Maple season, my favourite of the four seasons, is here. Whether you’re willing to trek out to the sugar shack and boil your own, or you’re good with grabbing a notch above pancake syrup at your grocery store, we can all get behind this fine Canadian export. Liquid gold, the sweetes nectar whatever you want to call it, maple syrup is a daily indulgence in this house. Whether I’m shuffling into my salad dressings, layering it onto pancakes or infusing it into a marinade, Maple Syrup is proof there is a god. Think I went too far? Nah, me either.
Chicken wings are where it’s at, a crowd pleaser and easy dish to whip up during the week. These wings add a little dash of oomph courtesy the Chinese Five Spice.
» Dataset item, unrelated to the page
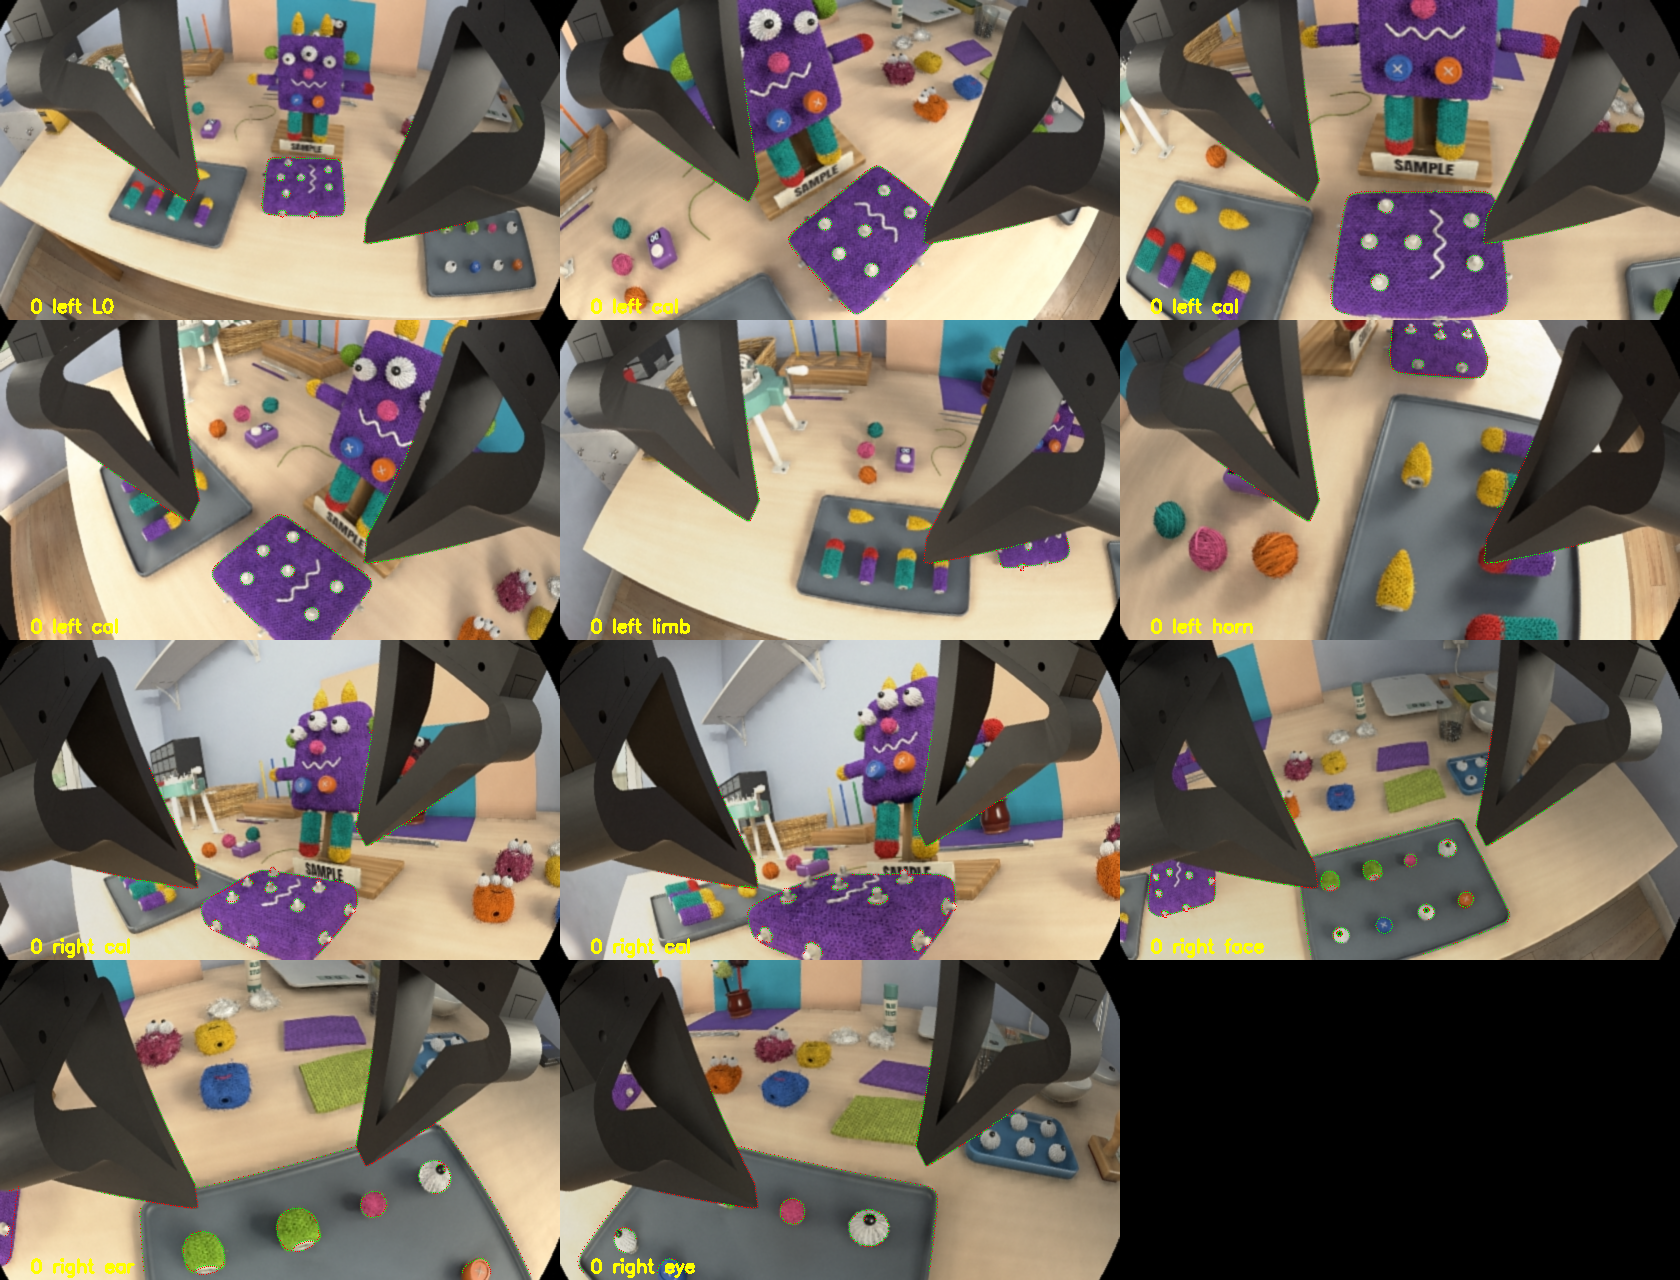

1 1/2 lbs of Chicken Wings- drums & flats
1/2 cup of Dark Maple Syrup (I prefer Forbes)
1 tbsp Hoisin Sauce
1/2 tbsp Low-Sodium Soy Sauce
1 tsp Five Spice Powder
1 tsp Sriracha Sauce (optional)
Salt + Pepper
Pre-heat oven to 425º.
Set wings aside. Combine all other ingredients above in a bowl. Place in refrigerator. Cook wings on lightly greased cookie sheet in the oven (or better yet, on the BBQ or smoker) for 10 minutes, then flip. Cook for 5 more minutes, remove from oven and toss in sauce. Cook for another 2 minutes and remove from oven. Serve with extra Sriracha Sauce or a dilly dip (sour cream/cream cheese magic).